SAWT BEIRUT INTERNATIONAL

| 27 January 2023, Friday |

L’essence sur les marchés libanais est comme une « pilule de panadol »

La pénurie de carburant, en particulier d’essence et de diesel, est un aspect de la crise économique et financière qui continue de s’aggraver chaque jour, car la quantité de carburant qui parvient au pays est inférieure aux besoins du marché et de la consommation intérieure, et l’essence telle que la « pilule de panadol » prise pour soulager la douleur, le marché a faim et en a un besoin urgent et le stock de stations est largement faible en premier lieu.

« Oui, les navires sont arrivés le week-end et avant, et l’essence est distribuée depuis le début de la semaine sur le marché local, mais les quantités ne sont pas suffisantes, et l’État est censé en tenir compte et fournir aux stations des quantités suffisantes pour le consommateur, et il y a des zones où l’essence ne leur parvient pas du tout, comme kakir et certaines villes du sud et de la Bekaa », a déclaré George Al-Barax, membre du conseil d’administration du syndicat des propriétaires de stations, à Ghida Jbeili, journaliste de Sawt Beirut International.

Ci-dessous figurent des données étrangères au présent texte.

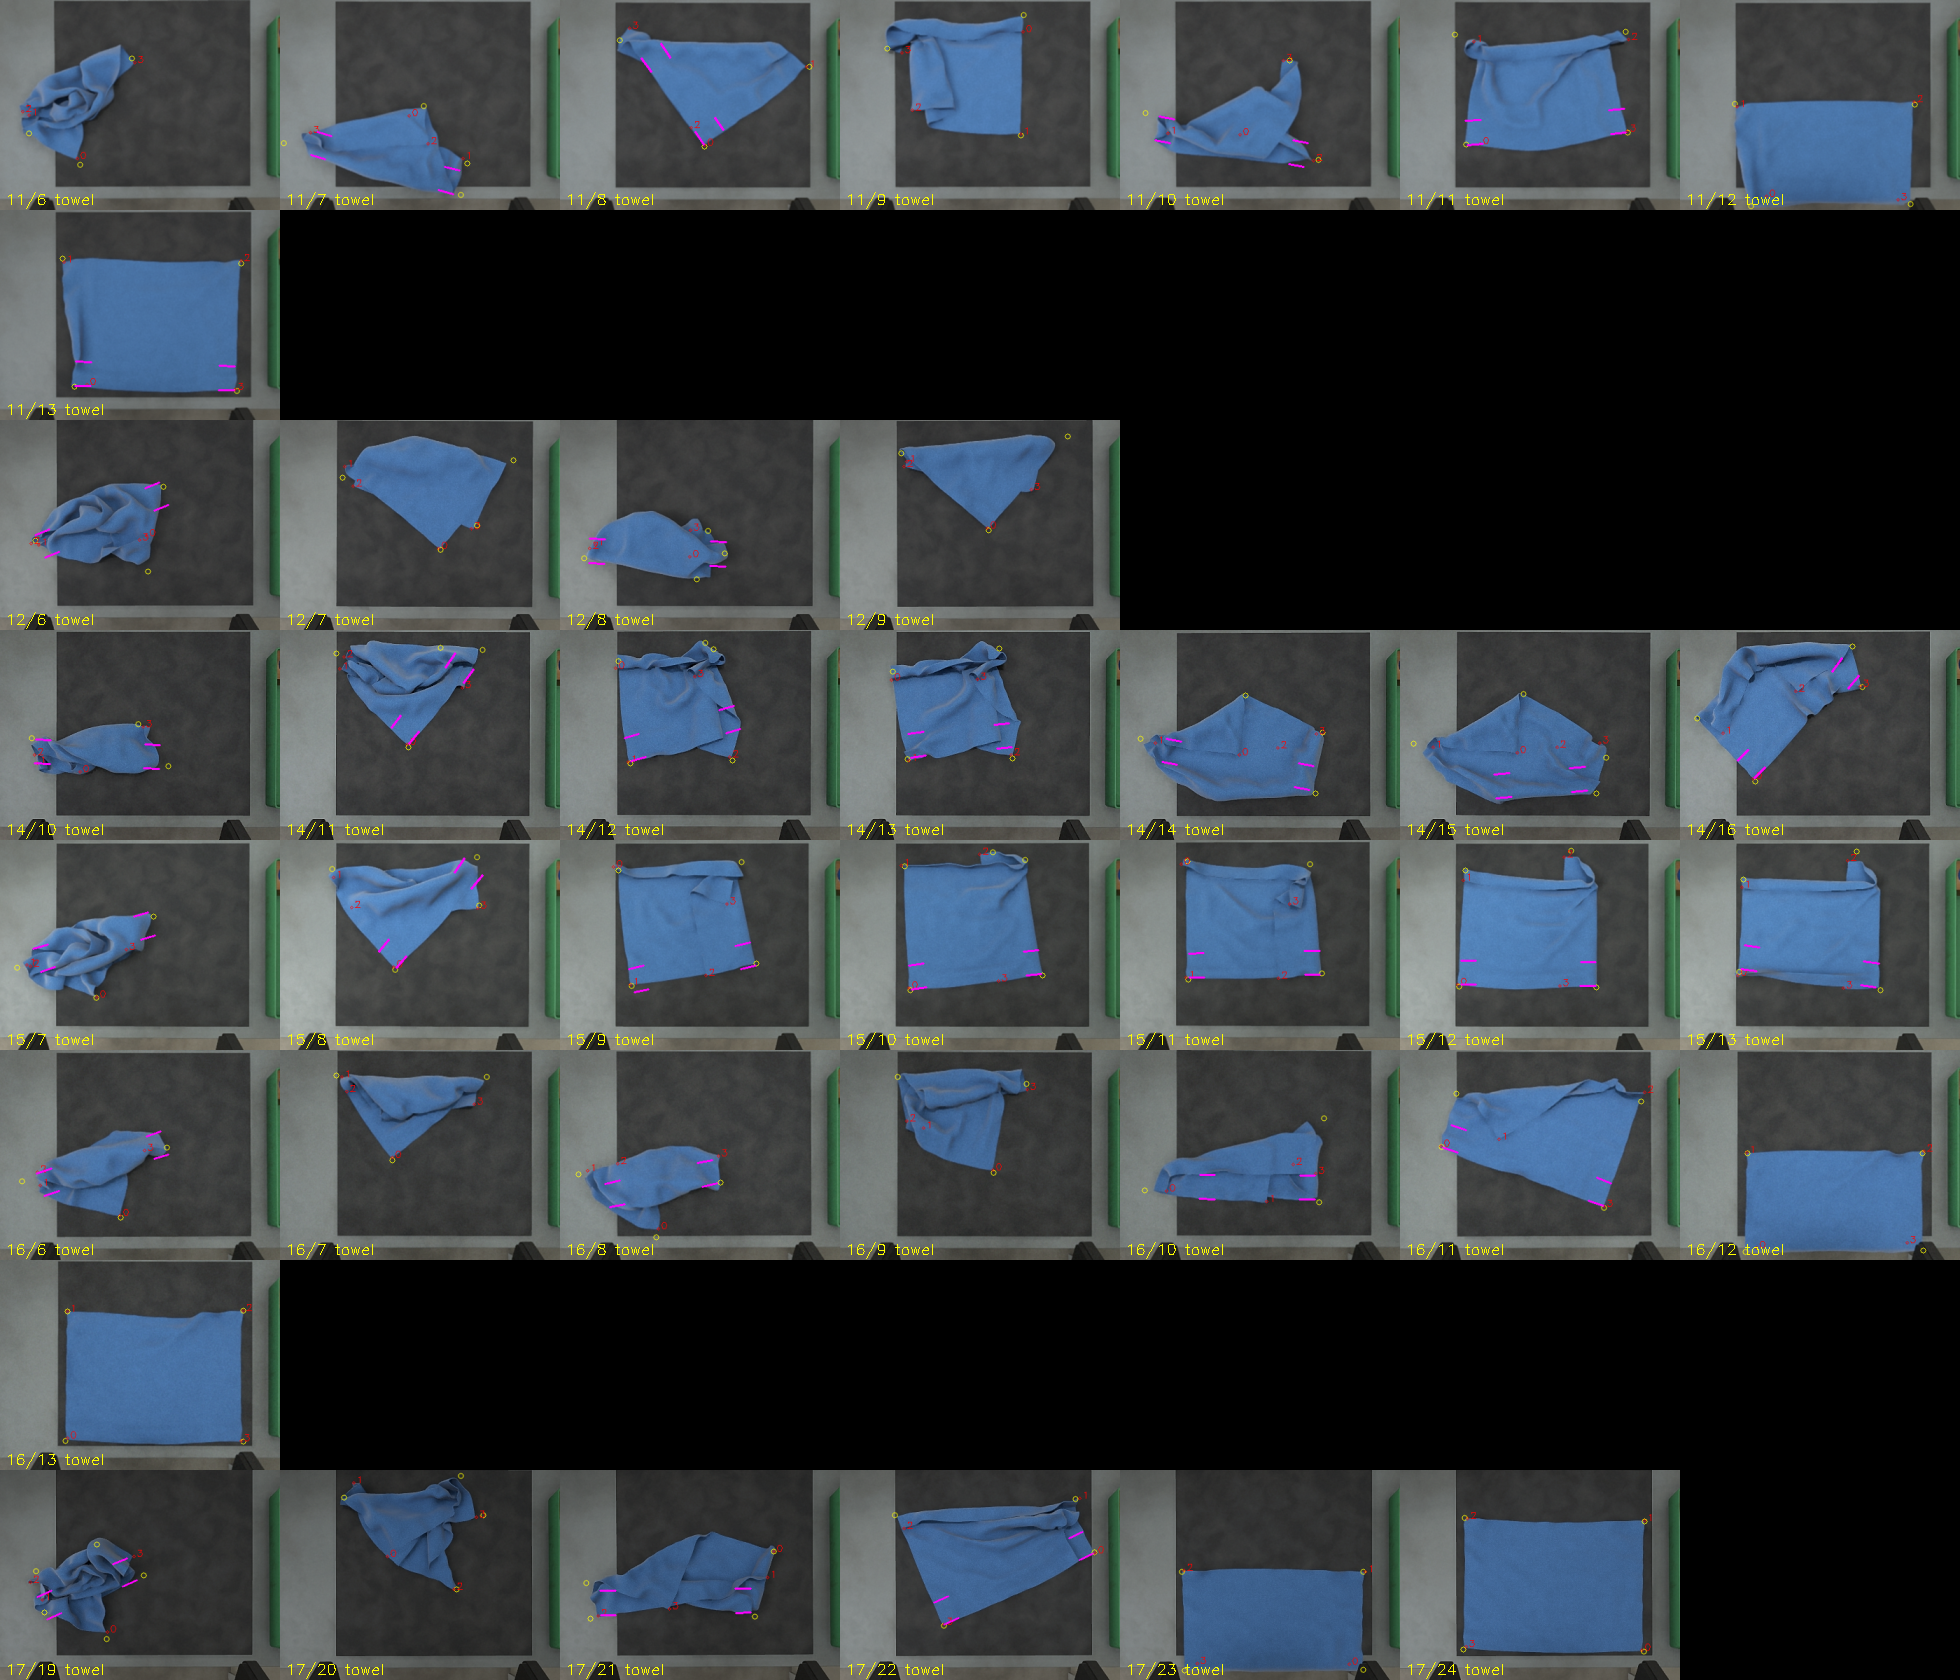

C’est là que la contrebande vient vers la Syrie pour exacerber les conditions économiques et de vie, la contrebande d’essence vers la Syrie fait d’énormes profits, où le prix d’une plaque d’essence au Liban varie aujourd’hui de 40 000 à 45 000 livres libanaises, plus de 3 dollars selon le taux de change sur le marché noir, tandis que le prix d’une plaque d’essence en contrebande du Liban varie de 100 000 à 140 000 livres syriennes, soit entre 23 et 25 dollars selon le taux de change sur le marché noir, a déclaré le Barax, « La solution est à l’autorité dans sa main. « Nous avons un problème avec les médicaments et les hôpitaux, et j’appelle les citoyens à arrêter de faire des problèmes avec les propriétaires des stations, ils sont également touchés, et je ne sais pas où la crise va arriver, mais dans un avenir prévisible, je ne vois pas que nous reviendrons à la normale », a-t-il déclaré.

Les économistes disent que tant que les prix du carburant au Liban seront subventionnés, les opérations de contrebande se poursuivront parce que les subventions font baisser le prix sur le marché libanais que sur les marchés syriens.